The funny thing is something else happened. Just when I thought I might lose my patience, I asked myself a simple question: “What can I learn from this experience?” This slight change in perspective not only prevented me from not helping this individual (who through no fault of theirs, needed to complete this training program in other to maintain their job security and who was not as computer literate as others), but also enabled me to make some notes which I use to train my staff on how to deal with similar situations in the future.

You see, when my focus changed from “this is difficult, frustrating and no fun”, to “how can I learn from this experience”, my level of customer service, patience and even ‘fun’ went up.

I actually came up with little mental games I would play like “I bet $5 that this next screen opens in spite of all evidence to the contrary…” And when it actually happened genuinely smile to myself.

Why do I share this story? Because according to Dr. Carol Dweck, we have two basic mindsets: Fixed or Growth. If your mindset is fixed, you see most things as a test of your intelligence and subsequent results as a measure of your entire life’s accomplishment(s). Getting a C in a test is not just ‘I failed in this one lousy test’ but rather ‘I am a failure’.  You tend not to exert yourself because well you don’t want to run out of excuses. You will rather blame failure on something rather than look inside.

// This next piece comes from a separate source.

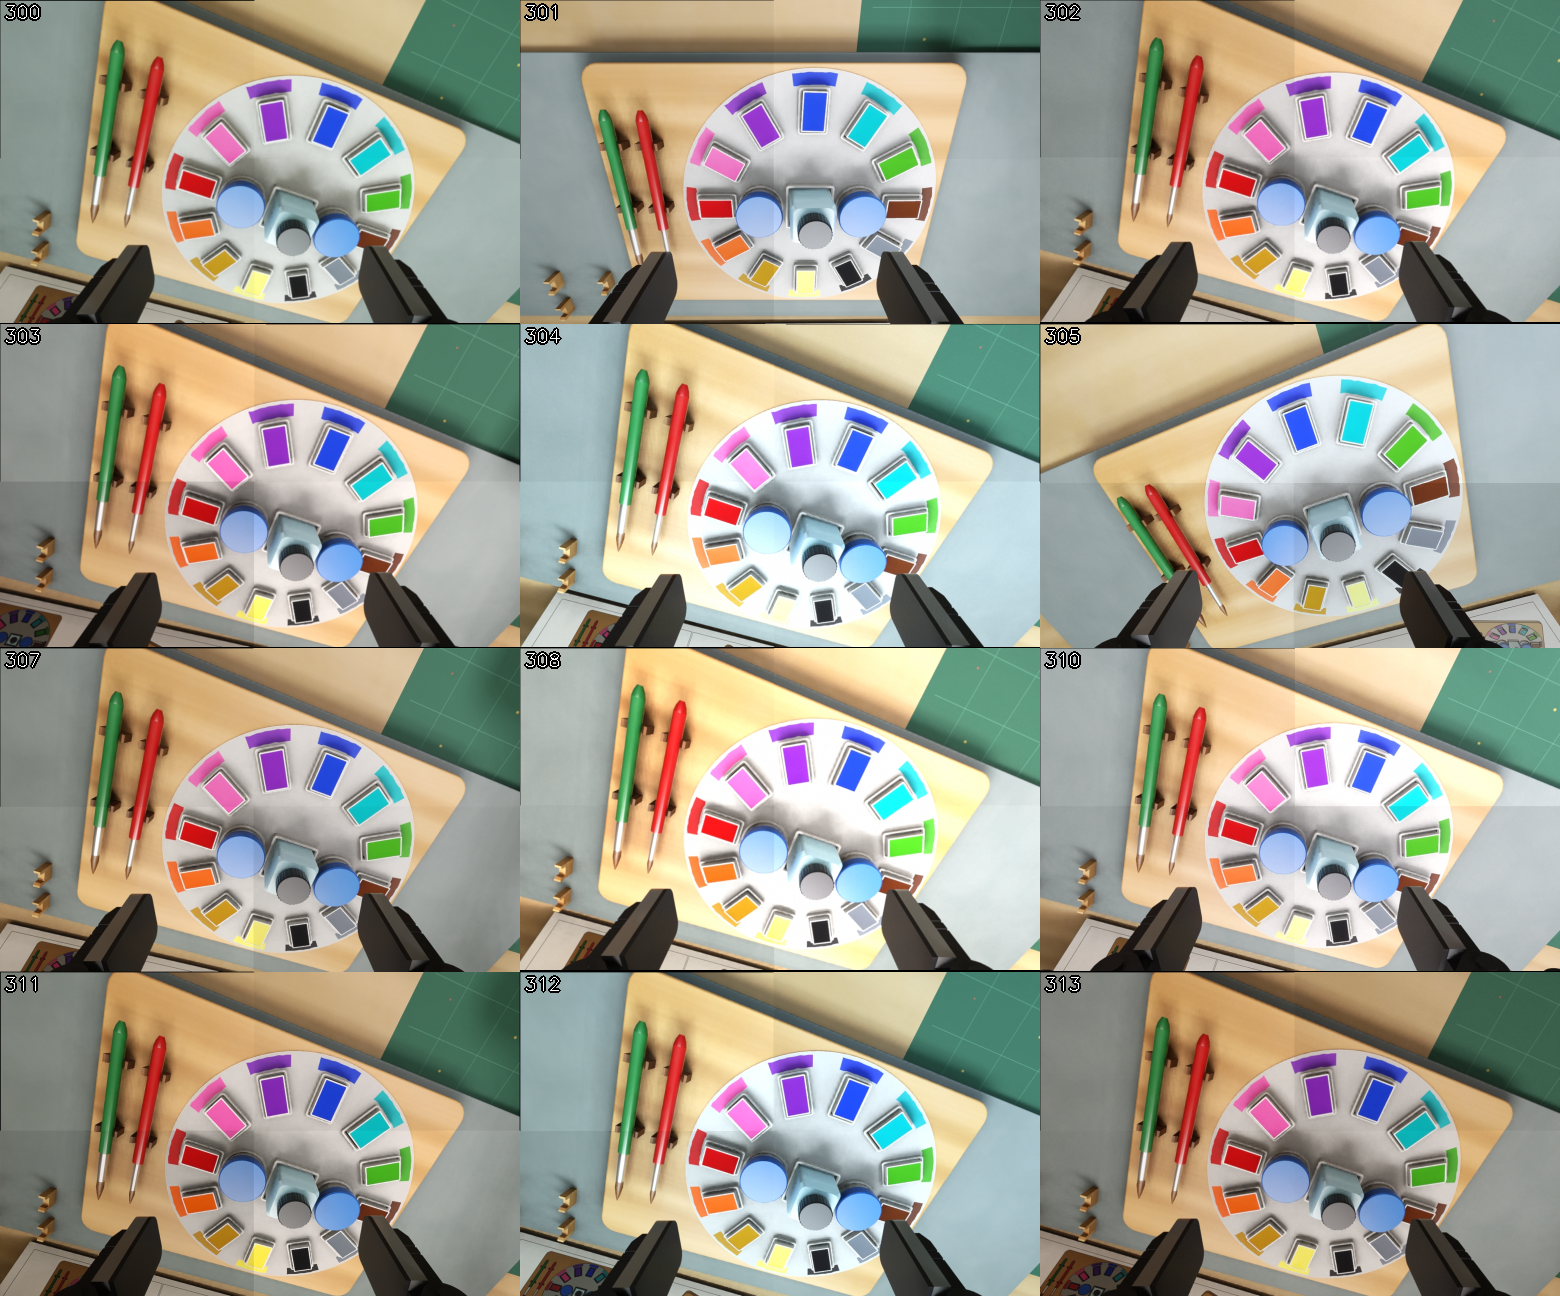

On the other hand, a growth mindset, first of all, seeks to learn from every experience. You strive to extend yourself beyond your comfort zone. Failure is not permanent; merely an opportunity to learn. You seek more and more challenges because ultimately what use is it to continue to master that which you have already accomplished. So you ran 1 mile? Good for you, now run 2 miles or 3.

So you spent 1-hour reading? Why don’t you try to wake up an hour earlier and then you have 2 hours to read. You can speak English? Fantastic, now take a Spanish course or a Mandarin class. Most importantly, we have the option of changing our mindsets at any juncture. Imagine if I had adopted a fixed mindset and concluded that this customer did not have the chops to take a computer-based training course. Imagine if I had judged them as not proficient after the 10th minute?

This is a training course which has a direct impact on their job, their family and their lifestyle. Could it have resulted in some disaster, I hope not but it could have and it would have been a totally unnecessary outcome.

Next time you are in a difficult situation, think for a second…” can I learn from this experience“? You will be surprised at the results. Then, do that for all aspects of your life!

With deep gratitude,

Don Weobong, President, Telania, LLC.